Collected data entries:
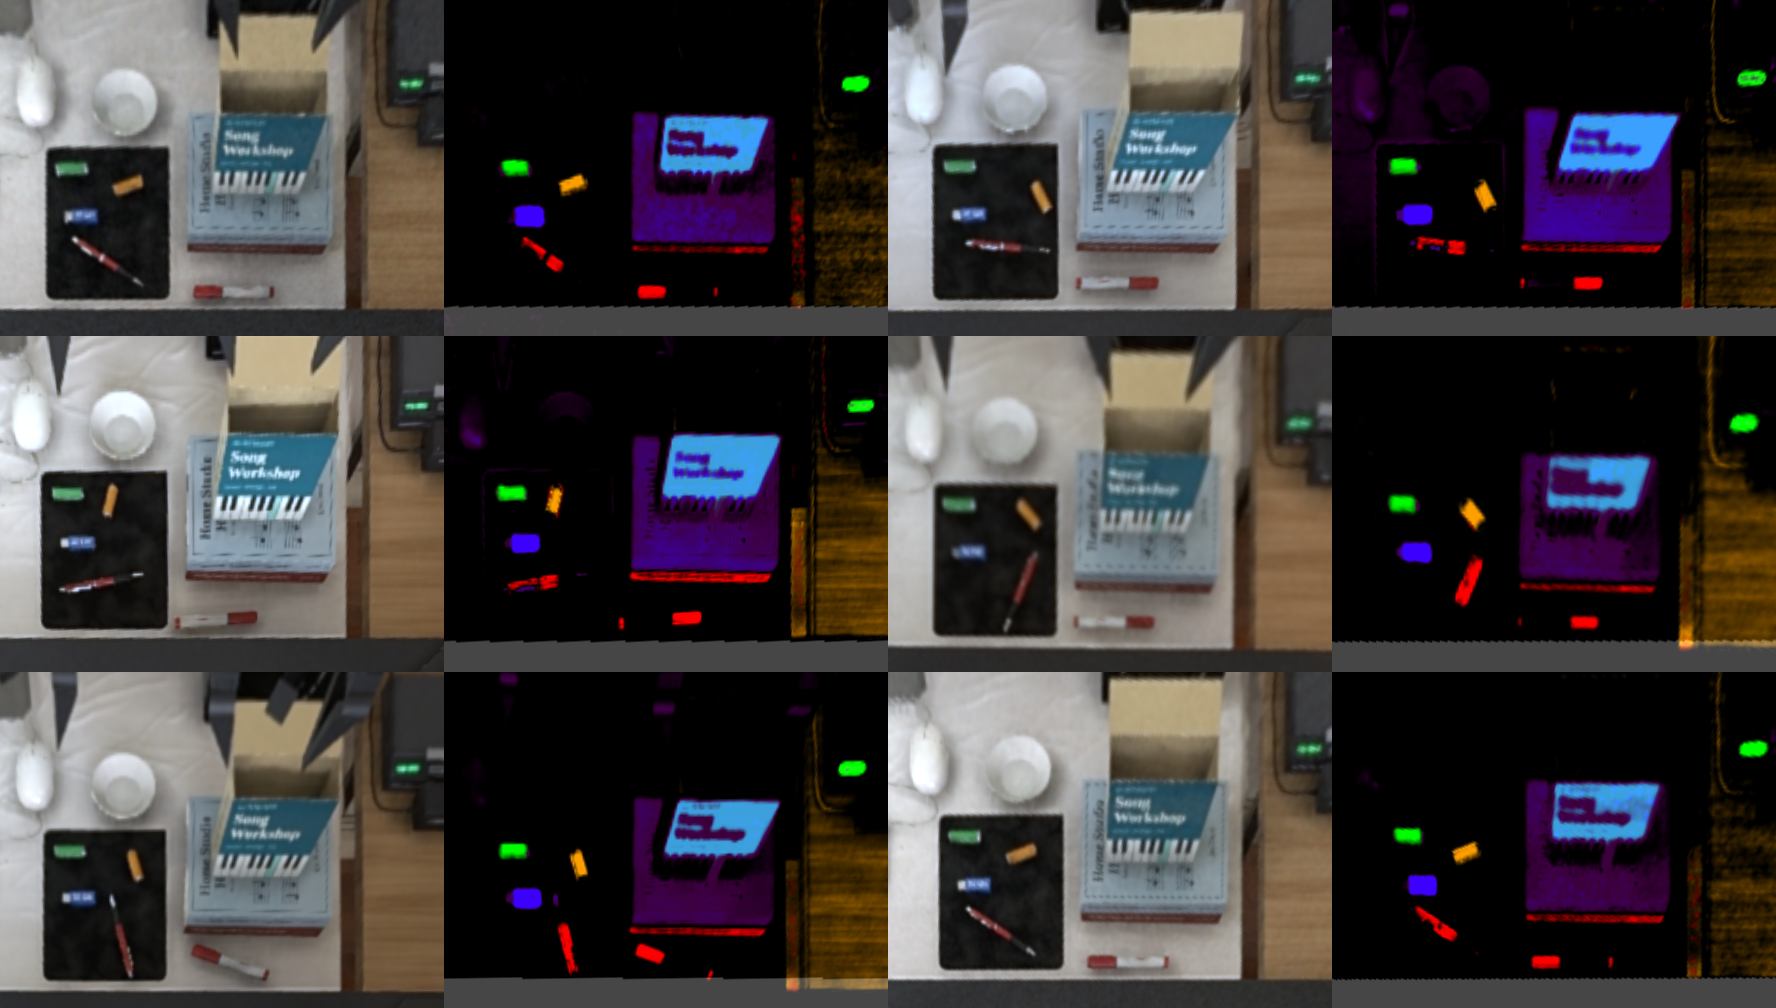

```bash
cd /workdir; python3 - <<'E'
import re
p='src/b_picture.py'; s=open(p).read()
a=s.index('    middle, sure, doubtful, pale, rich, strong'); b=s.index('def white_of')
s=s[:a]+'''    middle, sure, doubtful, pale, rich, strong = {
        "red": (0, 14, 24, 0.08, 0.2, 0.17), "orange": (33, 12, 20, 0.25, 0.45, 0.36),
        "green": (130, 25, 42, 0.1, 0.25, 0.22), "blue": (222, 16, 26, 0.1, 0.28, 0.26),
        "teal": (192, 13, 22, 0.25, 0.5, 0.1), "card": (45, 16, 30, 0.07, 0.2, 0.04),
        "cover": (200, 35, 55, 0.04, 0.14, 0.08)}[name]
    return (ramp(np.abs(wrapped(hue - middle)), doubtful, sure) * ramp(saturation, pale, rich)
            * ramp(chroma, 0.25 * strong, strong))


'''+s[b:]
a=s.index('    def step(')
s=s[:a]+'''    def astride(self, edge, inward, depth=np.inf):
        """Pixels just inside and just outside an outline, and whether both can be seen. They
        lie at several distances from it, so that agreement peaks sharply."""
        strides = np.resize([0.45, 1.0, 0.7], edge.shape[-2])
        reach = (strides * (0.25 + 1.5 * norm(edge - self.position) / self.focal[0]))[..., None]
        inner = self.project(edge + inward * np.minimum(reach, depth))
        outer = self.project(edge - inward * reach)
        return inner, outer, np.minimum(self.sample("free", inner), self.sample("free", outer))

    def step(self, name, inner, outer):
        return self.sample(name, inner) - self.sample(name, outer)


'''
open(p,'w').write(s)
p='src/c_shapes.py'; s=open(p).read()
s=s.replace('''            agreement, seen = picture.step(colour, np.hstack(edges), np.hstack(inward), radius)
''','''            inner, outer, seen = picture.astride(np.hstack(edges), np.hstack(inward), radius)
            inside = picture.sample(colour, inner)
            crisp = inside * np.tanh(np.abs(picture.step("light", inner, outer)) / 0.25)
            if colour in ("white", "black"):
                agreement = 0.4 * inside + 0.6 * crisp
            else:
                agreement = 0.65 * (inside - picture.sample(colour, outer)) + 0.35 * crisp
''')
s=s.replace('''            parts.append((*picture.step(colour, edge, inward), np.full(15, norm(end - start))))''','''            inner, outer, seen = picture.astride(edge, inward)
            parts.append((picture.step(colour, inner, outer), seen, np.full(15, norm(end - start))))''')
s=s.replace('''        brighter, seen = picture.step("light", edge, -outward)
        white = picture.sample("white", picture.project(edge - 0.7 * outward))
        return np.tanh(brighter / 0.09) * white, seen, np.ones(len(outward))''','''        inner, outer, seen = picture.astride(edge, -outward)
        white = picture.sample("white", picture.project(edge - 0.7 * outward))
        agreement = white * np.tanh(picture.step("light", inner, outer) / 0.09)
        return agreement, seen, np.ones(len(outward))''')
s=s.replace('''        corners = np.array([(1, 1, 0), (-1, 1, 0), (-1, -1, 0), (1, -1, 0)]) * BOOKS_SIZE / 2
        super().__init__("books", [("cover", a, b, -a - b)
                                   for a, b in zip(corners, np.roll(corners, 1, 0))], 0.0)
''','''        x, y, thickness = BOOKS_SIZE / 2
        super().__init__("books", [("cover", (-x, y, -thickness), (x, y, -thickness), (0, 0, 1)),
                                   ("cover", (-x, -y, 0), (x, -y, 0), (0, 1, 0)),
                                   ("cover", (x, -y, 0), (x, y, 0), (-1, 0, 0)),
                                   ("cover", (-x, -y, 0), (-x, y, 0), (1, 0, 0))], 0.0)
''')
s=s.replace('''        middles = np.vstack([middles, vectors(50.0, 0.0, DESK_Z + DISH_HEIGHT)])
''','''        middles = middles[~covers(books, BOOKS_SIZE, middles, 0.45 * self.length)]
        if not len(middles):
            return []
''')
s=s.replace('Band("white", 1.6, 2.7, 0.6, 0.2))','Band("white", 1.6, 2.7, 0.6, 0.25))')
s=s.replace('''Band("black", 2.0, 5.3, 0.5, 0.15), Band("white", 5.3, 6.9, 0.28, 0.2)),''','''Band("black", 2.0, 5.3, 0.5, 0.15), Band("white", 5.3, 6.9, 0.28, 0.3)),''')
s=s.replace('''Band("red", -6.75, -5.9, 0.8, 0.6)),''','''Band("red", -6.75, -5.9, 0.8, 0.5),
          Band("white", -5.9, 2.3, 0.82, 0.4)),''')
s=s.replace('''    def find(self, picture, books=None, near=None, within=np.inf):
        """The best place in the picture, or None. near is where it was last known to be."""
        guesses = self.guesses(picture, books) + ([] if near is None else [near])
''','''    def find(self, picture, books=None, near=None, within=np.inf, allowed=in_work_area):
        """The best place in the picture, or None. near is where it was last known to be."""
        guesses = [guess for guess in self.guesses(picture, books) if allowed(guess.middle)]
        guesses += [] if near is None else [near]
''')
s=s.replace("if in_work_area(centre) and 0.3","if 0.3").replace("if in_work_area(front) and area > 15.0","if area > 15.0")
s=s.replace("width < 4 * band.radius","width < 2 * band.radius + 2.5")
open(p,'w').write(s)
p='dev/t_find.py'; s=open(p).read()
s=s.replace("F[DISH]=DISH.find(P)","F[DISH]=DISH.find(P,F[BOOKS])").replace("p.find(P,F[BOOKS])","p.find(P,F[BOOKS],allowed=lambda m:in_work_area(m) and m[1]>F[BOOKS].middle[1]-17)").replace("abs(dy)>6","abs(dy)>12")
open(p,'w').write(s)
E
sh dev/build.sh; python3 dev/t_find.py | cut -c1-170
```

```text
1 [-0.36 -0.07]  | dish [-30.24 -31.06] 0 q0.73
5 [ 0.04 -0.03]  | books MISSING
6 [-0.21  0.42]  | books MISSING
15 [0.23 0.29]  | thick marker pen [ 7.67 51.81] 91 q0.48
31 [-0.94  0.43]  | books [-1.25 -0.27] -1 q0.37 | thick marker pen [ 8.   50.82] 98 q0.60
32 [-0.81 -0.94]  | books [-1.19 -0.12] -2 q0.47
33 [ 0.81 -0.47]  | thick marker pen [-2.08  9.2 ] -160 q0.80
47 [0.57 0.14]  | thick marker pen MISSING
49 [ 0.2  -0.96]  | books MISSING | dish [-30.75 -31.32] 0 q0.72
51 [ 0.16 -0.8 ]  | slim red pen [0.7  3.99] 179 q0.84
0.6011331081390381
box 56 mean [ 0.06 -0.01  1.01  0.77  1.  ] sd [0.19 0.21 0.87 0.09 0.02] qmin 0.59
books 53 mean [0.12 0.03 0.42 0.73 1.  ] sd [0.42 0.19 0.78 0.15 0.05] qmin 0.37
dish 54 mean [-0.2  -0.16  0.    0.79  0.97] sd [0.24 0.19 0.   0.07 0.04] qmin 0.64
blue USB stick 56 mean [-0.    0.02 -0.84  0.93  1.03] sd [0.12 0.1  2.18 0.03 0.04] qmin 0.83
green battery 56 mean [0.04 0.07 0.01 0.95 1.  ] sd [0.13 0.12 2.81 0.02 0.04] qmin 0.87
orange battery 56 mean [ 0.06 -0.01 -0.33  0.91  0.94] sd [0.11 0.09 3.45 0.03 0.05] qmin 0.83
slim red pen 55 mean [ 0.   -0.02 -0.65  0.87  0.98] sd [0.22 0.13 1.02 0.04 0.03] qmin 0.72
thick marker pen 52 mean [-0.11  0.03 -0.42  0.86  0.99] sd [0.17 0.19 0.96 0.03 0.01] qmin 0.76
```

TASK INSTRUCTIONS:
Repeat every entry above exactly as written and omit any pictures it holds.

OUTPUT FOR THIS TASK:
```bash
cd /workdir; python3 - <<'E'
import re
p='src/b_picture.py'; s=open(p).read()
a=s.index('    middle, sure, doubtful, pale, rich, strong'); b=s.index('def white_of')
s=s[:a]+'''    middle, sure, doubtful, pale, rich, strong = {
        "red": (0, 14, 24, 0.08, 0.2, 0.17), "orange": (33, 12, 20, 0.25, 0.45, 0.36),
        "green": (130, 25, 42, 0.1, 0.25, 0.22), "blue": (222, 16, 26, 0.1, 0.28, 0.26),
        "teal": (192, 13, 22, 0.25, 0.5, 0.1), "card": (45, 16, 30, 0.07, 0.2, 0.04),
        "cover": (200, 35, 55, 0.04, 0.14, 0.08)}[name]
    return (ramp(np.abs(wrapped(hue - middle)), doubtful, sure) * ramp(saturation, pale, rich)
            * ramp(chroma, 0.25 * strong, strong))


'''+s[b:]
a=s.index('    def step(')
s=s[:a]+'''    def astride(self, edge, inward, depth=np.inf):
        """Pixels just inside and just outside an outline, and whether both can be seen. They
        lie at several distances from it, so that agreement peaks sharply."""
        strides = np.resize([0.45, 1.0, 0.7], edge.shape[-2])
        reach = (strides * (0.25 + 1.5 * norm(edge - self.position) / self.focal[0]))[..., None]
        inner = self.project(edge + inward * np.minimum(reach, depth))
        outer = self.project(edge - inward * reach)
        return inner, outer, np.minimum(self.sample("free", inner), self.sample("free", outer))

    def step(self, name, inner, outer):
        return self.sample(name, inner) - self.sample(name, outer)


'''
open(p,'w').write(s)
p='src/c_shapes.py'; s=open(p).read()
s=s.replace('''            agreement, seen = picture.step(colour, np.hstack(edges), np.hstack(inward), radius)
''','''            inner, outer, seen = picture.astride(np.hstack(edges), np.hstack(inward), radius)
            inside = picture.sample(colour, inner)
            crisp = inside * np.tanh(np.abs(picture.step("light", inner, outer)) / 0.25)
            if colour in ("white", "black"):
                agreement = 0.4 * inside + 0.6 * crisp
            else:
                agreement = 0.65 * (inside - picture.sample(colour, outer)) + 0.35 * crisp
''')
s=s.replace('''            parts.append((*picture.step(colour, edge, inward), np.full(15, norm(end - start))))''','''            inner, outer, seen = picture.astride(edge, inward)
            parts.append((picture.step(colour, inner, outer), seen, np.full(15, norm(end - start))))''')
s=s.replace('''        brighter, seen = picture.step("light", edge, -outward)
        white = picture.sample("white", picture.project(edge - 0.7 * outward))
        return np.tanh(brighter / 0.09) * white, seen, np.ones(len(outward))''','''        inner, outer, seen = picture.astride(edge, -outward)
        white = picture.sample("white", picture.project(edge - 0.7 * outward))
        agreement = white * np.tanh(picture.step("light", inner, outer) / 0.09)
        return agreement, seen, np.ones(len(outward))''')
s=s.replace('''        corners = np.array([(1, 1, 0), (-1, 1, 0), (-1, -1, 0), (1, -1, 0)]) * BOOKS_SIZE / 2
        super().__init__("books", [("cover", a, b, -a - b)
                                   for a, b in zip(corners, np.roll(corners, 1, 0))], 0.0)
''','''        x, y, thickness = BOOKS_SIZE / 2
        super().__init__("books", [("cover", (-x, y, -thickness), (x, y, -thickness), (0, 0, 1)),
                                   ("cover", (-x, -y, 0), (x, -y, 0), (0, 1, 0)),
                                   ("cover", (x, -y, 0), (x, y, 0), (-1, 0, 0)),
                                   ("cover", (-x, -y, 0), (-x, y, 0), (1, 0, 0))], 0.0)
''')
s=s.replace('''        middles = np.vstack([middles, vectors(50.0, 0.0, DESK_Z + DISH_HEIGHT)])
''','''        middles = middles[~covers(books, BOOKS_SIZE, middles, 0.45 * self.length)]
        if not len(middles):
            return []
''')
s=s.replace('Band("white", 1.6, 2.7, 0.6, 0.2))','Band("white", 1.6, 2.7, 0.6, 0.25))')
s=s.replace('''Band("black", 2.0, 5.3, 0.5, 0.15), Band("white", 5.3, 6.9, 0.28, 0.2)),''','''Band("black", 2.0, 5.3, 0.5, 0.15), Band("white", 5.3, 6.9, 0.28, 0.3)),''')
s=s.replace('''Band("red", -6.75, -5.9, 0.8, 0.6)),''','''Band("red", -6.75, -5.9, 0.8, 0.5),
          Band("white", -5.9, 2.3, 0.82, 0.4)),''')
s=s.replace('''    def find(self, picture, books=None, near=None, within=np.inf):
        """The best place in the picture, or None. near is where it was last known to be."""
        guesses = self.guesses(picture, books) + ([] if near is None else [near])
''','''    def find(self, picture, books=None, near=None, within=np.inf, allowed=in_work_area):
        """The best place in the picture, or None. near is where it was last known to be."""
        guesses = [guess for guess in self.guesses(picture, books) if allowed(guess.middle)]
        guesses += [] if near is None else [near]
''')
s=s.replace("if in_work_area(centre) and 0.3","if 0.3").replace("if in_work_area(front) and area > 15.0","if area > 15.0")
s=s.replace("width < 4 * band.radius","width < 2 * band.radius + 2.5")
open(p,'w').write(s)
p='dev/t_find.py'; s=open(p).read()
s=s.replace("F[DISH]=DISH.find(P)","F[DISH]=DISH.find(P,F[BOOKS])").replace("p.find(P,F[BOOKS])","p.find(P,F[BOOKS],allowed=lambda m:in_work_area(m) and m[1]>F[BOOKS].middle[1]-17)").replace("abs(dy)>6","abs(dy)>12")
open(p,'w').write(s)
E
sh dev/build.sh; python3 dev/t_find.py | cut -c1-170
```

```text
1 [-0.36 -0.07]  | dish [-30.24 -31.06] 0 q0.73
5 [ 0.04 -0.03]  | books MISSING
6 [-0.21  0.42]  | books MISSING
15 [0.23 0.29]  | thick marker pen [ 7.67 51.81] 91 q0.48
31 [-0.94  0.43]  | books [-1.25 -0.27] -1 q0.37 | thick marker pen [ 8.   50.82] 98 q0.60
32 [-0.81 -0.94]  | books [-1.19 -0.12] -2 q0.47
33 [ 0.81 -0.47]  | thick marker pen [-2.08  9.2 ] -160 q0.80
47 [0.57 0.14]  | thick marker pen MISSING
49 [ 0.2  -0.96]  | books MISSING | dish [-30.75 -31.32] 0 q0.72
51 [ 0.16 -0.8 ]  | slim red pen [0.7  3.99] 179 q0.84
0.6011331081390381
box 56 mean [ 0.06 -0.01  1.01  0.77  1.  ] sd [0.19 0.21 0.87 0.09 0.02] qmin 0.59
books 53 mean [0.12 0.03 0.42 0.73 1.  ] sd [0.42 0.19 0.78 0.15 0.05] qmin 0.37
dish 54 mean [-0.2  -0.16  0.    0.79  0.97] sd [0.24 0.19 0.   0.07 0.04] qmin 0.64
blue USB stick 56 mean [-0.    0.02 -0.84  0.93  1.03] sd [0.12 0.1  2.18 0.03 0.04] qmin 0.83
green battery 56 mean [0.04 0.07 0.01 0.95 1.  ] sd [0.13 0.12 2.81 0.02 0.04] qmin 0.87
orange battery 56 mean [ 0.06 -0.01 -0.33  0.91  0.94] sd [0.11 0.09 3.45 0.03 0.05] qmin 0.83
slim red pen 55 mean [ 0.   -0.02 -0.65  0.87  0.98] sd [0.22 0.13 1.02 0.04 0.03] qmin 0.72
thick marker pen 52 mean [-0.11  0.03 -0.42  0.86  0.99] sd [0.17 0.19 0.96 0.03 0.01] qmin 0.76
```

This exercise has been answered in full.